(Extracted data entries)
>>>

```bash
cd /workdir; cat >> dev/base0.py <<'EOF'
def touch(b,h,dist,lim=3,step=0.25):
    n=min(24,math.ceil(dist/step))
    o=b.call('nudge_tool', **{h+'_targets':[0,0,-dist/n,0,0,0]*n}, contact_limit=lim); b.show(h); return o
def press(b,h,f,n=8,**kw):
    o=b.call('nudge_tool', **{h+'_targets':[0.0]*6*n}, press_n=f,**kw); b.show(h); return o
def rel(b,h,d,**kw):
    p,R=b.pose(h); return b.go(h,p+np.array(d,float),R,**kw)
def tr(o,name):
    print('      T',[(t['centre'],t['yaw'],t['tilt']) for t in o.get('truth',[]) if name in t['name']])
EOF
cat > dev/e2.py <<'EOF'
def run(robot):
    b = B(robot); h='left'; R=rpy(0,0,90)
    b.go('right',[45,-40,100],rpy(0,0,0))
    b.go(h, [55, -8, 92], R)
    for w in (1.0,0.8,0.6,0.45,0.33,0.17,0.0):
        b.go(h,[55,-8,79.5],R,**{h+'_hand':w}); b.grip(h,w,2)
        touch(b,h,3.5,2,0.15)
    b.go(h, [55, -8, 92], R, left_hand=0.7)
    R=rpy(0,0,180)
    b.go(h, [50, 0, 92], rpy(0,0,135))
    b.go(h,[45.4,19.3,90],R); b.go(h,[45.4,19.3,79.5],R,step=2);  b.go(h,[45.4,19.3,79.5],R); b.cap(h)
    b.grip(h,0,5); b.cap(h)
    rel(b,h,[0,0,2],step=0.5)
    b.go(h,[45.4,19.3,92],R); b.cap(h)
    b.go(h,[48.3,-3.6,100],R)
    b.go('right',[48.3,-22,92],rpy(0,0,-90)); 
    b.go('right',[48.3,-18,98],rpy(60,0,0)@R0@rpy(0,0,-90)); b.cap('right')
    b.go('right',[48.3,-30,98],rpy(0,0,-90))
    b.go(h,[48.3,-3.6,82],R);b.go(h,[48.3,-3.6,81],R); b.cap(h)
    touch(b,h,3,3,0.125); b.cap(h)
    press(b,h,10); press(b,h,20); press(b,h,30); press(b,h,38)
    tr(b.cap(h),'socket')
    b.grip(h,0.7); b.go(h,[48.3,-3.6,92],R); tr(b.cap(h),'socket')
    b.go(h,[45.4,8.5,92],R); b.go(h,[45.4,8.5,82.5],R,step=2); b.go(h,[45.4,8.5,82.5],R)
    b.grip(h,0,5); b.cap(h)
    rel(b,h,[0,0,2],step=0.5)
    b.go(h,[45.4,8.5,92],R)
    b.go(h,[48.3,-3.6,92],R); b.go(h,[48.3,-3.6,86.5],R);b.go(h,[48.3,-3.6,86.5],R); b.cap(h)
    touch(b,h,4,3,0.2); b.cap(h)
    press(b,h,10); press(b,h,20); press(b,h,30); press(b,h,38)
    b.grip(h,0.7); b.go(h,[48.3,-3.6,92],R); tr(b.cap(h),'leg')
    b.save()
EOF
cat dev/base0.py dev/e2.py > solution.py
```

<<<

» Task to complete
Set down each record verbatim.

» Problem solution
```bash
cd /workdir; cat >> dev/base0.py <<'EOF'
def touch(b,h,dist,lim=3,step=0.25):
    n=min(24,math.ceil(dist/step))
    o=b.call('nudge_tool', **{h+'_targets':[0,0,-dist/n,0,0,0]*n}, contact_limit=lim); b.show(h); return o
def press(b,h,f,n=8,**kw):
    o=b.call('nudge_tool', **{h+'_targets':[0.0]*6*n}, press_n=f,**kw); b.show(h); return o
def rel(b,h,d,**kw):
    p,R=b.pose(h); return b.go(h,p+np.array(d,float),R,**kw)
def tr(o,name):
    print('      T',[(t['centre'],t['yaw'],t['tilt']) for t in o.get('truth',[]) if name in t['name']])
EOF
cat > dev/e2.py <<'EOF'
def run(robot):
    b = B(robot); h='left'; R=rpy(0,0,90)
    b.go('right',[45,-40,100],rpy(0,0,0))
    b.go(h, [55, -8, 92], R)
    for w in (1.0,0.8,0.6,0.45,0.33,0.17,0.0):
        b.go(h,[55,-8,79.5],R,**{h+'_hand':w}); b.grip(h,w,2)
        touch(b,h,3.5,2,0.15)
    b.go(h, [55, -8, 92], R, left_hand=0.7)
    R=rpy(0,0,180)
    b.go(h, [50, 0, 92], rpy(0,0,135))
    b.go(h,[45.4,19.3,90],R); b.go(h,[45.4,19.3,79.5],R,step=2);  b.go(h,[45.4,19.3,79.5],R); b.cap(h)
    b.grip(h,0,5); b.cap(h)
    rel(b,h,[0,0,2],step=0.5)
    b.go(h,[45.4,19.3,92],R); b.cap(h)
    b.go(h,[48.3,-3.6,100],R)
    b.go('right',[48.3,-22,92],rpy(0,0,-90)); 
    b.go('right',[48.3,-18,98],rpy(60,0,0)@R0@rpy(0,0,-90)); b.cap('right')
    b.go('right',[48.3,-30,98],rpy(0,0,-90))
    b.go(h,[48.3,-3.6,82],R);b.go(h,[48.3,-3.6,81],R); b.cap(h)
    touch(b,h,3,3,0.125); b.cap(h)
    press(b,h,10); press(b,h,20); press(b,h,30); press(b,h,38)
    tr(b.cap(h),'socket')
    b.grip(h,0.7); b.go(h,[48.3,-3.6,92],R); tr(b.cap(h),'socket')
    b.go(h,[45.4,8.5,92],R); b.go(h,[45.4,8.5,82.5],R,step=2); b.go(h,[45.4,8.5,82.5],R)
    b.grip(h,0,5); b.cap(h)
    rel(b,h,[0,0,2],step=0.5)
    b.go(h,[45.4,8.5,92],R)
    b.go(h,[48.3,-3.6,92],R); b.go(h,[48.3,-3.6,86.5],R);b.go(h,[48.3,-3.6,86.5],R); b.cap(h)
    touch(b,h,4,3,0.2); b.cap(h)
    press(b,h,10); press(b,h,20); press(b,h,30); press(b,h,38)
    b.grip(h,0.7); b.go(h,[48.3,-3.6,92],R); tr(b.cap(h),'leg')
    b.save()
EOF
cat dev/base0.py dev/e2.py > solution.py
```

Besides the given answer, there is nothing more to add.